Johnson commented that the association is “biologically interesting, but not clinically interesting,” which further demonstrates the potential for 23andMe to conduct exploratory studies that others may not have the time or funding for.
It demonstrates the potential discovery power of having large biobanks including phenotypes or questionnaires and genetic data.
- Andrew Johnson, National Heart, Lung, and Blood Institute
Auton likes that this study strategy allows study participants to be involved in more than one study at once and to be more actively involved in the process as the study is conducted and completed. Patients learn if they have or do not have any variant found in a study they participate in.
“When I’ve consented to research studies when I visited my doctor and things like that, I just sign a form, and then it disappears off into the ether. I’m confident these medical professionals are doing really great research and really great scientific discovery, but you lose the link,” said Auton. “We believe that people are in charge of their own destinies and how their information is being used for these types of studies. It makes people feel like they are participants as opposed to research subjects.”
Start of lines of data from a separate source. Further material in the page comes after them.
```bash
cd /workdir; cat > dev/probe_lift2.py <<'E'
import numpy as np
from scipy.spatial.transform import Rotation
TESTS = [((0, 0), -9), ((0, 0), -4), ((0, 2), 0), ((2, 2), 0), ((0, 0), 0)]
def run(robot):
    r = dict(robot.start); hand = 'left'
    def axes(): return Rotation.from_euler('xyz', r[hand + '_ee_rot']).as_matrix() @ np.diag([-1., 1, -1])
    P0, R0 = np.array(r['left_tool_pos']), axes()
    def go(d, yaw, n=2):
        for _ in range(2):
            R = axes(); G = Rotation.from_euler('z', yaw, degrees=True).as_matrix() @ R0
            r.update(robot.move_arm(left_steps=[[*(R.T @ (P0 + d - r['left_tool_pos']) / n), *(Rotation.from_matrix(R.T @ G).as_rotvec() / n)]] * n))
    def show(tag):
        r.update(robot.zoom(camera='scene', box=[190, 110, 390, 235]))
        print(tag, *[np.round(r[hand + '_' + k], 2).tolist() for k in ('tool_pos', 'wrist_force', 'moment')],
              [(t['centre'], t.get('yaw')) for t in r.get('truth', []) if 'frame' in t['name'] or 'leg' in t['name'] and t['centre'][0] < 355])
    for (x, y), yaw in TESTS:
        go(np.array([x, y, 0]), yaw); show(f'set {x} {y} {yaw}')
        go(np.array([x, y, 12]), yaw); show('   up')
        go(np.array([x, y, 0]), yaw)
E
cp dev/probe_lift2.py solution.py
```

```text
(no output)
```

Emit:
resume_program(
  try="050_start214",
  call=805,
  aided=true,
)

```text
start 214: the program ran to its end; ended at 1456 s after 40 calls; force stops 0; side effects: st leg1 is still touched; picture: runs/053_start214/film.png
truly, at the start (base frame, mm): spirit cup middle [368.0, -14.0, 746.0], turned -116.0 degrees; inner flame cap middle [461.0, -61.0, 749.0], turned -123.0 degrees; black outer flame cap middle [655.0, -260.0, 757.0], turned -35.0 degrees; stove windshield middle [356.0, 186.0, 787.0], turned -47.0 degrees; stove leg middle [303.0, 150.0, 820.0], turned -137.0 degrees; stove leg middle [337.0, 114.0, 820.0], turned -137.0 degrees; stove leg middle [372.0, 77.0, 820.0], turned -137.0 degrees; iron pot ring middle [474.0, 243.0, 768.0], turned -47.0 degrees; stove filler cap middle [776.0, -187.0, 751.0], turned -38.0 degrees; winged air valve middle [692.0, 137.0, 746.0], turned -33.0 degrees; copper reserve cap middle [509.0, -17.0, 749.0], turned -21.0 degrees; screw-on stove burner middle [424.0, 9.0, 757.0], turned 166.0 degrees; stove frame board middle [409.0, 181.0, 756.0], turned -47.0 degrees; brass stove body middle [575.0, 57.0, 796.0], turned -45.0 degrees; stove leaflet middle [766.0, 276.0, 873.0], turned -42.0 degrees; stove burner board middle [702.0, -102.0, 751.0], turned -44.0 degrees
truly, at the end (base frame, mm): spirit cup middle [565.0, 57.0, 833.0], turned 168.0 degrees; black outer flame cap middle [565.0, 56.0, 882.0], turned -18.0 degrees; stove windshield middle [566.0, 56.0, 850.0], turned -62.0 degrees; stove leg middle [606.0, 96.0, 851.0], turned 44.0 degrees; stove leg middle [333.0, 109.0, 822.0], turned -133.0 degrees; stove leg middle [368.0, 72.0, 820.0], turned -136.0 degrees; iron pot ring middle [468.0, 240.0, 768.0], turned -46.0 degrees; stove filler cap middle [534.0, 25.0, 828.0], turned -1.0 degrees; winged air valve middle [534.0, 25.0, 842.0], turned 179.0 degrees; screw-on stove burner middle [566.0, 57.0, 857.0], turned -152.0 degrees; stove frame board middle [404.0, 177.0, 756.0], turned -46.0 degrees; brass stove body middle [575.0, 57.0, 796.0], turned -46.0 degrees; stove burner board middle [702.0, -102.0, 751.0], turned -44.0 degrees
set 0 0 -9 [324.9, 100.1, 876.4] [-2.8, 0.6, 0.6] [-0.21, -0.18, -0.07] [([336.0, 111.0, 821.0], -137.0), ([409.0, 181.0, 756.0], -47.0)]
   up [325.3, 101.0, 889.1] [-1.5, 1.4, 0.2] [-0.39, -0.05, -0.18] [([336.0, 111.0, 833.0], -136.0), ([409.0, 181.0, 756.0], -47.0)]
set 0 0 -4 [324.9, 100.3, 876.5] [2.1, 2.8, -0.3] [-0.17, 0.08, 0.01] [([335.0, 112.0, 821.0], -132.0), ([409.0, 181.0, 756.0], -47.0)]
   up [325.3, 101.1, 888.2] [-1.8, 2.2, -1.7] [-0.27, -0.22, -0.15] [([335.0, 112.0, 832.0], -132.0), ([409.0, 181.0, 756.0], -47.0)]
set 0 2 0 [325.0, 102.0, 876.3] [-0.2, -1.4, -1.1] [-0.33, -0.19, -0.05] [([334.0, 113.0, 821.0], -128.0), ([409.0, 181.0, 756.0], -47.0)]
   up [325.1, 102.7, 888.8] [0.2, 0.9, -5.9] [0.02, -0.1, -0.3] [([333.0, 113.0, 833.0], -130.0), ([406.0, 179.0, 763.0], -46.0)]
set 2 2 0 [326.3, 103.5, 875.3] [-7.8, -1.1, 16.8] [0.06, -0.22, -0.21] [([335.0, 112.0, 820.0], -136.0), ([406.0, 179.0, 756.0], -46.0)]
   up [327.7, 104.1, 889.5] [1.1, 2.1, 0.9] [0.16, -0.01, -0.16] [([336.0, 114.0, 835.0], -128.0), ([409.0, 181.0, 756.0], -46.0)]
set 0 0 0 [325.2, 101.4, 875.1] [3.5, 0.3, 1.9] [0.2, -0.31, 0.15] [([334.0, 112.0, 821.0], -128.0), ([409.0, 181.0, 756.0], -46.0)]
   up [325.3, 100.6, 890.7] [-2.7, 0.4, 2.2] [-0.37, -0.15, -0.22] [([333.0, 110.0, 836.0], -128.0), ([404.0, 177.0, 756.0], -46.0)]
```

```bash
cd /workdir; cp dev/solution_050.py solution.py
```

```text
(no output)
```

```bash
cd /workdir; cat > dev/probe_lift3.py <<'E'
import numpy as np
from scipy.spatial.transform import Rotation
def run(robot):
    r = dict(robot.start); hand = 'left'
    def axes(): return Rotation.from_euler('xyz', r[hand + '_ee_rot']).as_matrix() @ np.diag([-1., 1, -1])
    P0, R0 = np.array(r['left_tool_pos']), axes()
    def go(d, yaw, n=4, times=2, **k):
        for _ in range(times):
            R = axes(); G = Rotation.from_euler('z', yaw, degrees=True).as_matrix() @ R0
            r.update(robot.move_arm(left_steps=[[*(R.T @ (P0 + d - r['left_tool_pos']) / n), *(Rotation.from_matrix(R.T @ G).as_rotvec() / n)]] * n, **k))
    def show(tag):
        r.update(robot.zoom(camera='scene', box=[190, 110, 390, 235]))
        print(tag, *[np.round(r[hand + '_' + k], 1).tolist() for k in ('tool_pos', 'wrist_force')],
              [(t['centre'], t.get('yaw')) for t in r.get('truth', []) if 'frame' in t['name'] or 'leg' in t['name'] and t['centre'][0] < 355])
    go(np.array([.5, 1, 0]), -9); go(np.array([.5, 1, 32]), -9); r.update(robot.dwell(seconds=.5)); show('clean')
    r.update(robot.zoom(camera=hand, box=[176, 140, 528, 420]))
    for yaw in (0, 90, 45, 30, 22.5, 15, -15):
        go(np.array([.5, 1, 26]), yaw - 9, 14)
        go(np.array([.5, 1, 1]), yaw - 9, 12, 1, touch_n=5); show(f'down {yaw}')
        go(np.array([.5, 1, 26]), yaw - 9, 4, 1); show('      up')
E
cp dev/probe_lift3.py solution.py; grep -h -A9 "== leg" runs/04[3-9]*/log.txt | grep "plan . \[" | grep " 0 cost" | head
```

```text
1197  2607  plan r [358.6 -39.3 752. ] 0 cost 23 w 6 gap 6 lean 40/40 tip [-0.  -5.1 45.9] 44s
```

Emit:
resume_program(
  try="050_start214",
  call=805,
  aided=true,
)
In the end, Auton hopes that the GWAS studies he leads at 23andMe will not only help people become participants in research, but also provide researchers the leads they need to understand COVID-19 at the bench and in the clinic.
“We’re very interested in understanding how genetics can inform us about the underlying biology of various diseases and then asking the question that, if given that we understand the biology, are there opportunities for making therapeutic interventions in preventing or curing certain diseases?” said Auton. “Our paradigm is get the data out and get it published to contribute to large-scale research efforts that are going on in COVID.”
Reference
Shelton, J.F. et al. The UGT2A1/UGT2A2 locus is associated with COVID-19-related loss of smell or taste. Nat Gen (2022).